I observe that the rankings obtained using XGBRanker are not the same whether I use Windows or Linux. (I use xgboost 1.3.3)

from xgboost import XGBRanker
import numpy as np
import pandas as pd

# Training set.
seed = 1
np.random.seed(seed)
input_df = pd.DataFrame({
    "feature_1": np.random.rand(1000),
    "feature_2": np.random.rand(1000)
})

# Target column has a simple relation with respect to the feature columns.
input_df["target"] = input_df["feature_1"] * input_df["feature_2"]
 
feature_columns = ["feature_1", "feature_2"]
target_columns = "target"
    
estimator = XGBRanker(
        base_score=0.5, booster="gbtree", colsample_bylevel=1.0,
        colsample_bynode=1.0, colsample_bytree=1.0, gamma=0.5, gpu_id=-1,
        importance_type='gain', interaction_constraints='',
        learning_rate=0.3, max_delta_step=1, max_depth=3,
        min_child_weight=5, missing=np.nan, monotone_constraints='()',
        n_estimators=50, n_jobs=1, num_parallel_tree=1,
        random_state=0, reg_alpha=0, reg_lambda=1.0,
        scale_pos_weight=None, subsample=1.0, tree_method="exact",
        validate_parameters=False, verbosity=0, nthread=1
)
 
X = input_df[feature_columns].copy()
y = input_df[target_columns].copy()
group = np.array([len(X)])
 
estimator.fit(X=X, y=y, group=group, sample_weight=None, base_margin=None, 
              eval_set=None, sample_weight_eval_set=None, 
              eval_group=None, eval_metric=None, 
              early_stopping_rounds=None, verbose=False, xgb_model=None, 
              feature_weights=None, callbacks=None)

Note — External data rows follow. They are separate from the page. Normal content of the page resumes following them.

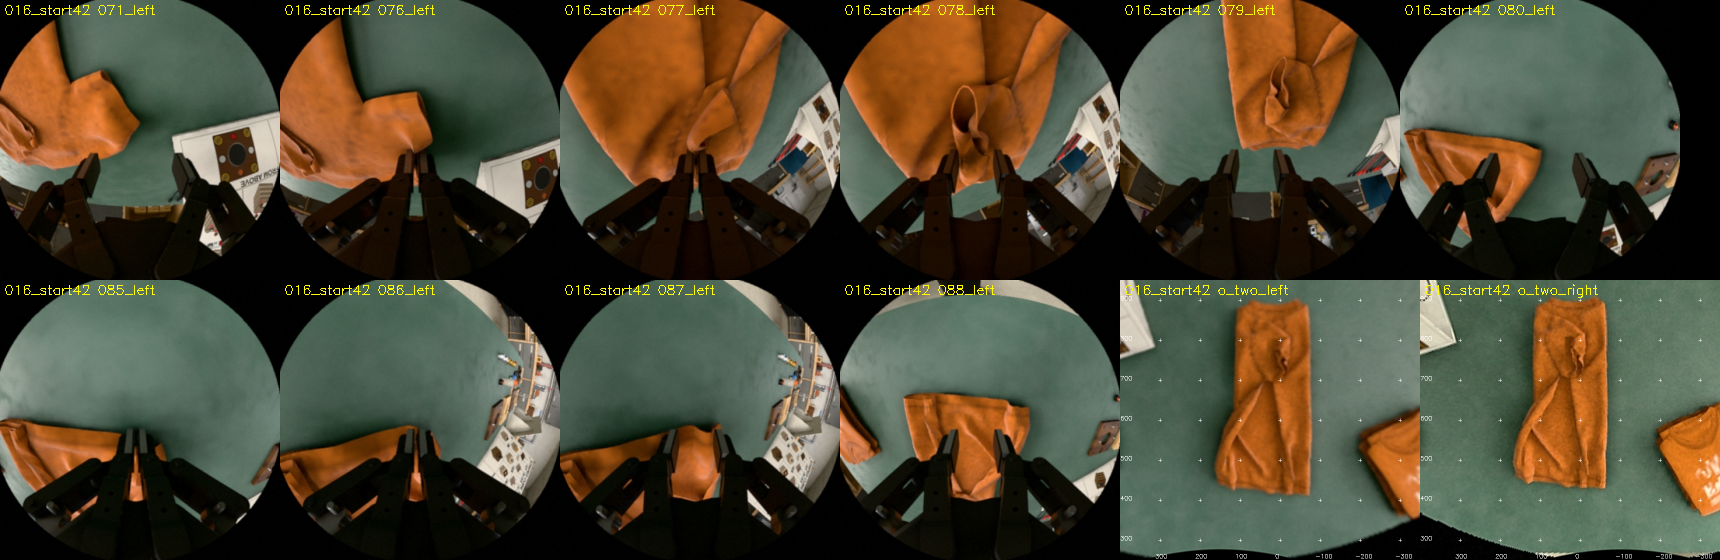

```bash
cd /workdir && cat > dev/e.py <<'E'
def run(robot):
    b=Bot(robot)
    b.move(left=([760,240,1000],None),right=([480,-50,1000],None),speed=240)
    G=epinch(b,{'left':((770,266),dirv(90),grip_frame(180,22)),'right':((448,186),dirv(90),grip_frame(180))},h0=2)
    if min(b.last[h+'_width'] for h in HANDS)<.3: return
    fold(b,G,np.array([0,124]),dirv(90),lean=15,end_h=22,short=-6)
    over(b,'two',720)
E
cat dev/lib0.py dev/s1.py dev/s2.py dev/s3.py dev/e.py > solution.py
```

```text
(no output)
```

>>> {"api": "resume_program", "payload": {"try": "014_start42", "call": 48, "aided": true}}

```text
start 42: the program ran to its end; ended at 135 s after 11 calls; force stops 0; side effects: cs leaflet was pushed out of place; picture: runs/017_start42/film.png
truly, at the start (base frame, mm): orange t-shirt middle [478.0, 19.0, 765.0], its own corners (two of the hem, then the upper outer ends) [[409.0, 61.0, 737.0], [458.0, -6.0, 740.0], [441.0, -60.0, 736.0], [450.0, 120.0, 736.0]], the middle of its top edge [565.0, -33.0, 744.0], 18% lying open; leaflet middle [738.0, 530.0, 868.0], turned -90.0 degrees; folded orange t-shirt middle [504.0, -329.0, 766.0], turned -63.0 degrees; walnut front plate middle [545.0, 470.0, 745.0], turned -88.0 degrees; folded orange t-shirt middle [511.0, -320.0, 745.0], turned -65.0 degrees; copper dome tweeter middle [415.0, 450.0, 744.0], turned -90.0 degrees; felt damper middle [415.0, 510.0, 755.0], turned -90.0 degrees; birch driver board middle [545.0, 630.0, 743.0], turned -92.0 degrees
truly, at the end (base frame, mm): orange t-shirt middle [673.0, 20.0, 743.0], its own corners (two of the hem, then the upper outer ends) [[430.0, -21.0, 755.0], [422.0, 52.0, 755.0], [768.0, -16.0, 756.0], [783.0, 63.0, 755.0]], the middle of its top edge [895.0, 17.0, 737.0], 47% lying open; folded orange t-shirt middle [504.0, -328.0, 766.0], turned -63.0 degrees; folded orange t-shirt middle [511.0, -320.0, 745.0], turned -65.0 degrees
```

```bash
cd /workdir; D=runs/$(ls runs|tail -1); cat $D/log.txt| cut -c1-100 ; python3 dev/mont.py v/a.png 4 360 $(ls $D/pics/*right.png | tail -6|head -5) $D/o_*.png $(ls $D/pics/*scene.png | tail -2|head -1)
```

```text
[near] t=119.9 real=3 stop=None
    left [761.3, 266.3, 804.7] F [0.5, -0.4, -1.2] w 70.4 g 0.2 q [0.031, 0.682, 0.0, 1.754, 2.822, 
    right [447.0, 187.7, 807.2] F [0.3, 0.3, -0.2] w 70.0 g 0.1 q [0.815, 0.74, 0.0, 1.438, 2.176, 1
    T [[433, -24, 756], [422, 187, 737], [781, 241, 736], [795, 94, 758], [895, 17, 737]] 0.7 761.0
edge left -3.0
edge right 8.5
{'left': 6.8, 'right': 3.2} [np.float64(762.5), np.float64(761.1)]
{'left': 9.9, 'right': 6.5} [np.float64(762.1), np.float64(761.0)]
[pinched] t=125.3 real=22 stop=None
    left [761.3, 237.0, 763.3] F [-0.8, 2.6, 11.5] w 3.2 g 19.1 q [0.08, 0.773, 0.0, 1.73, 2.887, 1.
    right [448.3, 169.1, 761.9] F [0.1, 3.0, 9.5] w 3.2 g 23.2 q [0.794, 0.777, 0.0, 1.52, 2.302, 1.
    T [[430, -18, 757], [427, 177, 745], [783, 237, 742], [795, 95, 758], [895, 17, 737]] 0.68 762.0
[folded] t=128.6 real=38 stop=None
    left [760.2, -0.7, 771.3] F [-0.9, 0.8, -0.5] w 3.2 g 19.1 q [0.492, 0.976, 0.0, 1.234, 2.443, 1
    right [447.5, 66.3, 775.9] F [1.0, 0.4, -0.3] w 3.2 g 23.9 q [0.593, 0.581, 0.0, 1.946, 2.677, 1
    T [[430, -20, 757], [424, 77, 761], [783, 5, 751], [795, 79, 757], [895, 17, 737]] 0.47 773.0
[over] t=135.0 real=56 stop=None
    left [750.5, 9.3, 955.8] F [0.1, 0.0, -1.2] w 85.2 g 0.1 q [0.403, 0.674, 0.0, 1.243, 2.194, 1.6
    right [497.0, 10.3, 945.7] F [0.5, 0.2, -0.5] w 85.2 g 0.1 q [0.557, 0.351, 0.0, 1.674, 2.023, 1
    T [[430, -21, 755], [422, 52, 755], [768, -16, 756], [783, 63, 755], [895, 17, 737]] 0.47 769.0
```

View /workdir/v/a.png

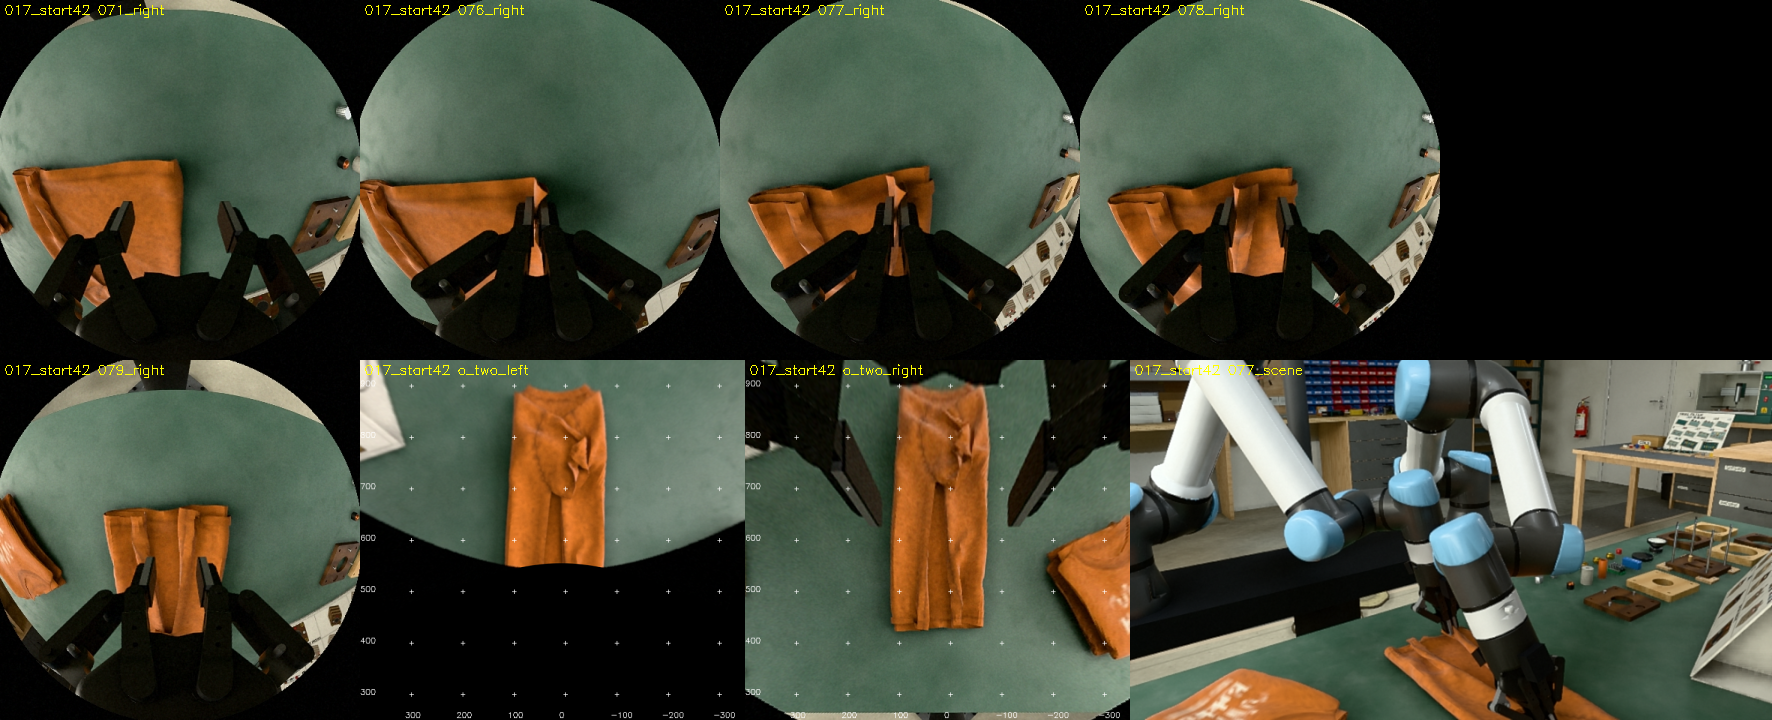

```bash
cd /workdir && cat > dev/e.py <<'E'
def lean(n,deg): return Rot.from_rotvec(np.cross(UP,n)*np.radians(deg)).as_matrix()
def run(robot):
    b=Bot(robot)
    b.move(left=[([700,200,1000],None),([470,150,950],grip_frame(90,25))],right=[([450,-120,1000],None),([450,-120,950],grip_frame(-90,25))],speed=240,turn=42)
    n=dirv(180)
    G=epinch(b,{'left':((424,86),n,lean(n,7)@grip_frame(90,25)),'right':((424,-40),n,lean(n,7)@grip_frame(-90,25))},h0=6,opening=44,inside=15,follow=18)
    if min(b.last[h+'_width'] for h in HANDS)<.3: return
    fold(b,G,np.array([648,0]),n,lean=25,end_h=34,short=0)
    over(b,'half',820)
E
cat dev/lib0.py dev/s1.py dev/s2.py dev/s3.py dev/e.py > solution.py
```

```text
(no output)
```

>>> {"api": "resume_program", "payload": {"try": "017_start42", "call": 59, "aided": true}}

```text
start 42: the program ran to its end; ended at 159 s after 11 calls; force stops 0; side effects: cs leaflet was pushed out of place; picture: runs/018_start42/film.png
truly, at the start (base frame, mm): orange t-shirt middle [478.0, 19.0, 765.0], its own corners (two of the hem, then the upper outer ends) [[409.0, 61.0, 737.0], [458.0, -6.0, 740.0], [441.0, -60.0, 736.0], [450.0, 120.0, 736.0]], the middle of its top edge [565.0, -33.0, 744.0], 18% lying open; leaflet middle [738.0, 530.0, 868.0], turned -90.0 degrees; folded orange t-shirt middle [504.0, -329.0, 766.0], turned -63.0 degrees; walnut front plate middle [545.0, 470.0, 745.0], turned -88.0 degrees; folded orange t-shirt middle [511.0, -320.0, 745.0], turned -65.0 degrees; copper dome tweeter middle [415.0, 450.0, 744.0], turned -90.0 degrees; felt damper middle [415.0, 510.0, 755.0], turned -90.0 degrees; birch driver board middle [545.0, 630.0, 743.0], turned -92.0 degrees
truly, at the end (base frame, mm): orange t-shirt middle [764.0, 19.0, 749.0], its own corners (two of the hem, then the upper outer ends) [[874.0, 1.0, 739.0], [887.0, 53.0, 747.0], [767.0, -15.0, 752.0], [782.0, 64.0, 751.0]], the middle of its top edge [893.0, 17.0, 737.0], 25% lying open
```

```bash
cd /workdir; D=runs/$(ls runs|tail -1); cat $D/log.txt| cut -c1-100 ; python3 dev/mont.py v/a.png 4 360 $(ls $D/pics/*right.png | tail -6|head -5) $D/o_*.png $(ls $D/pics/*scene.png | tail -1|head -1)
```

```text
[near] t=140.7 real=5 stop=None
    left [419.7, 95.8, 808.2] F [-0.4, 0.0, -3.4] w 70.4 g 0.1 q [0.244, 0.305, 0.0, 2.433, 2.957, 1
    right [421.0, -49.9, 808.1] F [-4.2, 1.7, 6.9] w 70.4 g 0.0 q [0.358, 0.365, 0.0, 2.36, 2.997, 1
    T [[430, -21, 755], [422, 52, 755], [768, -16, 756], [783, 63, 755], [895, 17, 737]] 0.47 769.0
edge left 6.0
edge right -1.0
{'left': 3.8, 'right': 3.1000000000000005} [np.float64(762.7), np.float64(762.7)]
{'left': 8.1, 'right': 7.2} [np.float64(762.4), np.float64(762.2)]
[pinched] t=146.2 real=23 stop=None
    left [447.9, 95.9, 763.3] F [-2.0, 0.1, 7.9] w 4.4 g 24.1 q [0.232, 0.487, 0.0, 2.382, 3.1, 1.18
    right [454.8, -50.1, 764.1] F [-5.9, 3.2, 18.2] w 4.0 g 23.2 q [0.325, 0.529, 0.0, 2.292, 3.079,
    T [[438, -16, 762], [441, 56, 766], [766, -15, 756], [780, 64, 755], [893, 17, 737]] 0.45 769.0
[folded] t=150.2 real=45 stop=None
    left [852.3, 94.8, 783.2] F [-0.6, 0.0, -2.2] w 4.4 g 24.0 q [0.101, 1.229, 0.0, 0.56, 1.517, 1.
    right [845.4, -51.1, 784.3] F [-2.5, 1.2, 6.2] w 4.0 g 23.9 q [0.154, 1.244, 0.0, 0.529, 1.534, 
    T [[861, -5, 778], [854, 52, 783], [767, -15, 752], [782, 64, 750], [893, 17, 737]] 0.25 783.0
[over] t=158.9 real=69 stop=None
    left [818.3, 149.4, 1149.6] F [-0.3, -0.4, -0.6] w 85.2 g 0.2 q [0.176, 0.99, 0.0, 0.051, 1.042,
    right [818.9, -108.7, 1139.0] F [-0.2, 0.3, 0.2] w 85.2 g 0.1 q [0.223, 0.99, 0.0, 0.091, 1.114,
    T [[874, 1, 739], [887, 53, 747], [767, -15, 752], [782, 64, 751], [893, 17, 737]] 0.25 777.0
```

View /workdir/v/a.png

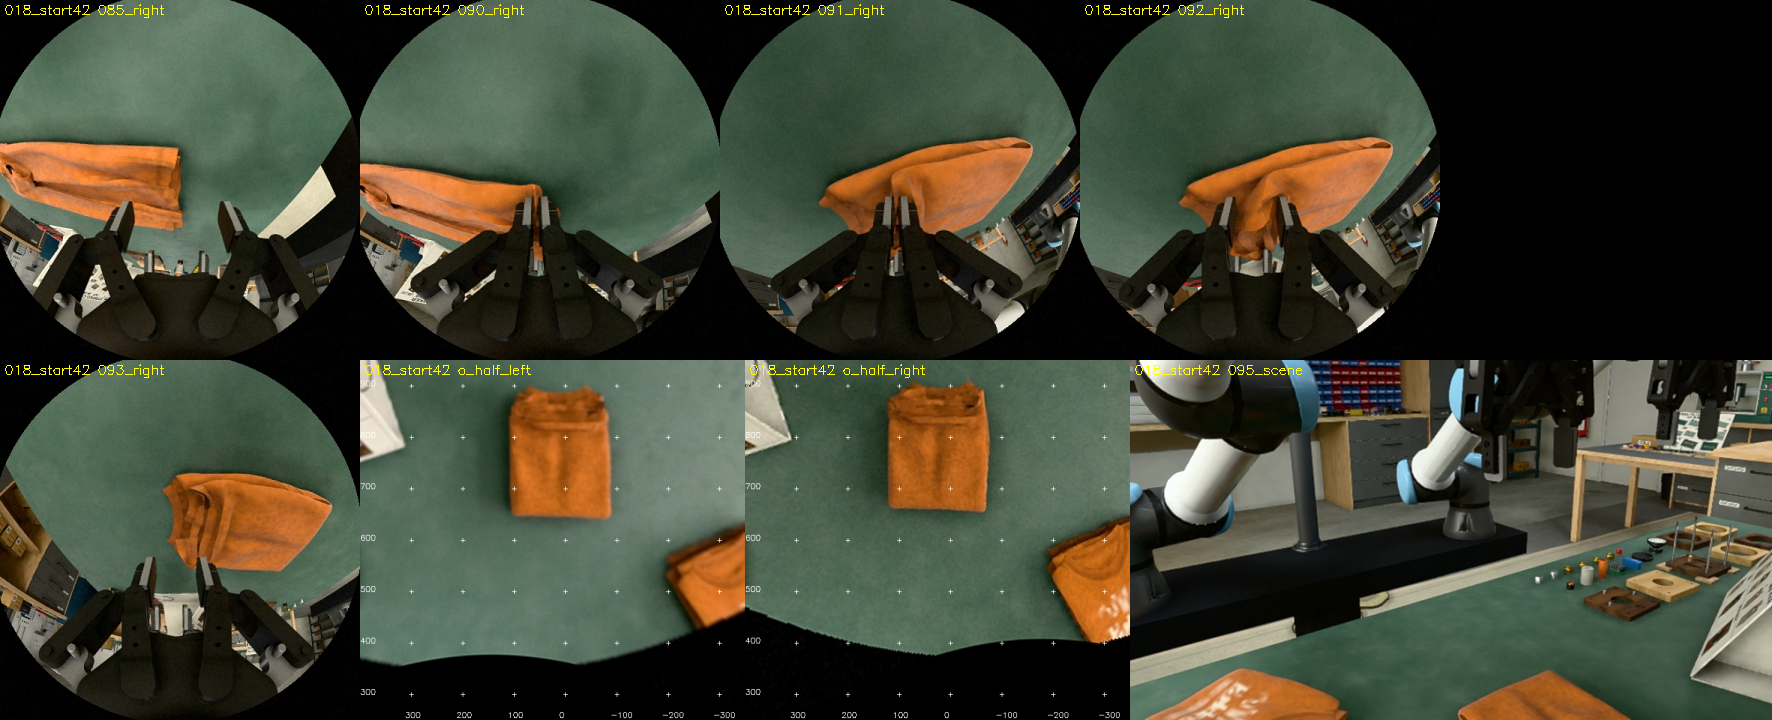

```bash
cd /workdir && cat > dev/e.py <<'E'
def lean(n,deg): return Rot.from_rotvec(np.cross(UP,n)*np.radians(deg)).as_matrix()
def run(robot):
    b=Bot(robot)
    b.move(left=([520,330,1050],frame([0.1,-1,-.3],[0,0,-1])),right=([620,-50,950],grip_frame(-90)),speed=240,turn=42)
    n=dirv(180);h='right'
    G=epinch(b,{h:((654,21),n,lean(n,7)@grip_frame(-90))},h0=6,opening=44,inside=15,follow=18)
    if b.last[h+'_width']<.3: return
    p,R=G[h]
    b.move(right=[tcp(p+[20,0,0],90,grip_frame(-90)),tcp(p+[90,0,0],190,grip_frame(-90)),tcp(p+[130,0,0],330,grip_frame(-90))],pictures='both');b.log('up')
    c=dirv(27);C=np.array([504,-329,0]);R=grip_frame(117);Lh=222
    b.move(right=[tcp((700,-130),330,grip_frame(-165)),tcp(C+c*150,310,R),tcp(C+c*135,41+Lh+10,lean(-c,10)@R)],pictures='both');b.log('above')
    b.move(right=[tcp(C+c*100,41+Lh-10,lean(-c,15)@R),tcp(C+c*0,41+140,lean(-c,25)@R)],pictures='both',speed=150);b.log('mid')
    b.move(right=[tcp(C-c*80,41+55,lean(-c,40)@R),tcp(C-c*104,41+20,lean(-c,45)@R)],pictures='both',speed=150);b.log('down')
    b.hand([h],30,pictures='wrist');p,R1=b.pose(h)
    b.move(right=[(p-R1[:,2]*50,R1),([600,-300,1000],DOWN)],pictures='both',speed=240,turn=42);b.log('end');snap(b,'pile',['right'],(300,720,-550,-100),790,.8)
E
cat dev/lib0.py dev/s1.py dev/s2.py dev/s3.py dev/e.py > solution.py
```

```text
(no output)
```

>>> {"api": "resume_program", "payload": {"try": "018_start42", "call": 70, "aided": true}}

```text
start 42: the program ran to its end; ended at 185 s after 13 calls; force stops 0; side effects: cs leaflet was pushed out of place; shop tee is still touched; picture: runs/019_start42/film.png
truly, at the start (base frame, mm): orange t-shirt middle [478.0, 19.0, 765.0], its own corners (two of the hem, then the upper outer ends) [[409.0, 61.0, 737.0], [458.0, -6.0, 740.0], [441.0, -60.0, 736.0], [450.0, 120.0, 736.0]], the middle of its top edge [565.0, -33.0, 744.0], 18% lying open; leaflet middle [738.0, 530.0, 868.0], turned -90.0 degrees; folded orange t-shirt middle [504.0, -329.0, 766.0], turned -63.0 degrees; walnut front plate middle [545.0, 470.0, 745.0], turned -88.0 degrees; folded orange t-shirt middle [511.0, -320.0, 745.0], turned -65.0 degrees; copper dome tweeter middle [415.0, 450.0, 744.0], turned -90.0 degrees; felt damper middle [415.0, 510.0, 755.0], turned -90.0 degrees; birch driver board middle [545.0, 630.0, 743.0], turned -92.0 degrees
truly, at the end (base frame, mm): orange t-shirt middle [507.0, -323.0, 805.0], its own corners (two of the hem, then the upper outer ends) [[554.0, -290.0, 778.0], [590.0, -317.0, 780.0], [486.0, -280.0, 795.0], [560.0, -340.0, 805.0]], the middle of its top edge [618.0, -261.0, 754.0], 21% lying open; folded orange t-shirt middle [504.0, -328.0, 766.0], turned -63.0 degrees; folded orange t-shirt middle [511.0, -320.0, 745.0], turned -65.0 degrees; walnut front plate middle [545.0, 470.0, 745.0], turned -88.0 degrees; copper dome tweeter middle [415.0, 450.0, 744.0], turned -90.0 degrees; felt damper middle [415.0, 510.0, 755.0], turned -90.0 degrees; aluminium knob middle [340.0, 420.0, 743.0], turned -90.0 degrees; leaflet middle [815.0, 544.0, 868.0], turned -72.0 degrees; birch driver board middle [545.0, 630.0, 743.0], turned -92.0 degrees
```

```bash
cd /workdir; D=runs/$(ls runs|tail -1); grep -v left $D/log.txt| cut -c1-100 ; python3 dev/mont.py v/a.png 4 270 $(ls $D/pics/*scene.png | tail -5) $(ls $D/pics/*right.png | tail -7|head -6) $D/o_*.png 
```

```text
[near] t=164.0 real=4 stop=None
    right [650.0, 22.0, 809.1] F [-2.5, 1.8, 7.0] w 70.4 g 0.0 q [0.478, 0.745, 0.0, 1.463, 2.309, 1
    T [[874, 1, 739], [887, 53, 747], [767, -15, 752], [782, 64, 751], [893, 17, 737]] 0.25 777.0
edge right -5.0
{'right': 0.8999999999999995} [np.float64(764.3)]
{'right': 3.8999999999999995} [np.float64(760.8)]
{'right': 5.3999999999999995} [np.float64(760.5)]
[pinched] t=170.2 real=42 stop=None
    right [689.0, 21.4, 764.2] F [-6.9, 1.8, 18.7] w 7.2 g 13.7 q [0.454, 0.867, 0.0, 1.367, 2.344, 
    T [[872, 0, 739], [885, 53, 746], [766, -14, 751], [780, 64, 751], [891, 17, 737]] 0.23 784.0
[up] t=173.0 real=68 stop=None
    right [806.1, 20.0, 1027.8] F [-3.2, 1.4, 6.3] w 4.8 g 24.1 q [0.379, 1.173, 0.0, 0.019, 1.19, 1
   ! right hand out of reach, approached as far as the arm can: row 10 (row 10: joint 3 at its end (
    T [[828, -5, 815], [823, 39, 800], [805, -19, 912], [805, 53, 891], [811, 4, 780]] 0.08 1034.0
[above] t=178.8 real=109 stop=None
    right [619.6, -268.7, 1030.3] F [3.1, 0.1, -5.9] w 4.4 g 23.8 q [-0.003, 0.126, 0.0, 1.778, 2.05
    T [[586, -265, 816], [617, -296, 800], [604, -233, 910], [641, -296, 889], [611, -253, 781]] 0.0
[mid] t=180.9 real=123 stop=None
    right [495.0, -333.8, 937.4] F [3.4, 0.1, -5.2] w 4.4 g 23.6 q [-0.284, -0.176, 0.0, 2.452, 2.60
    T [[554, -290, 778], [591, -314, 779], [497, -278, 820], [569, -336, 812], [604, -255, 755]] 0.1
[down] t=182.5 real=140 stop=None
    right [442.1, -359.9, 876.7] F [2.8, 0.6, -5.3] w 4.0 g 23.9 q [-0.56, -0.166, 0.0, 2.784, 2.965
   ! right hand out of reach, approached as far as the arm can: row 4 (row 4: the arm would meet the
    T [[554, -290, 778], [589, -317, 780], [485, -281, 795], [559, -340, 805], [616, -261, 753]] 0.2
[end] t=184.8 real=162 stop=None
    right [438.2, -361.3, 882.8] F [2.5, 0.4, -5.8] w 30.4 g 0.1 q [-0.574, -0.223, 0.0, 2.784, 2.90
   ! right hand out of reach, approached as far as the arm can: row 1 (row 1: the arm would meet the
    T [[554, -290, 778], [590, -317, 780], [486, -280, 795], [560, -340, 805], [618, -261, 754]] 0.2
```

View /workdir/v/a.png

print("Feature importance:", estimator.feature_importances_)

# Dataset for predictions.
np.random.seed(seed + 1)
to_predict_df = pd.DataFrame({
    "feature_1": np.random.rand(1000),
    "feature_2": np.random.rand(1000)
})
to_predict_df["result"] = estimator.predict(data=to_predict_df)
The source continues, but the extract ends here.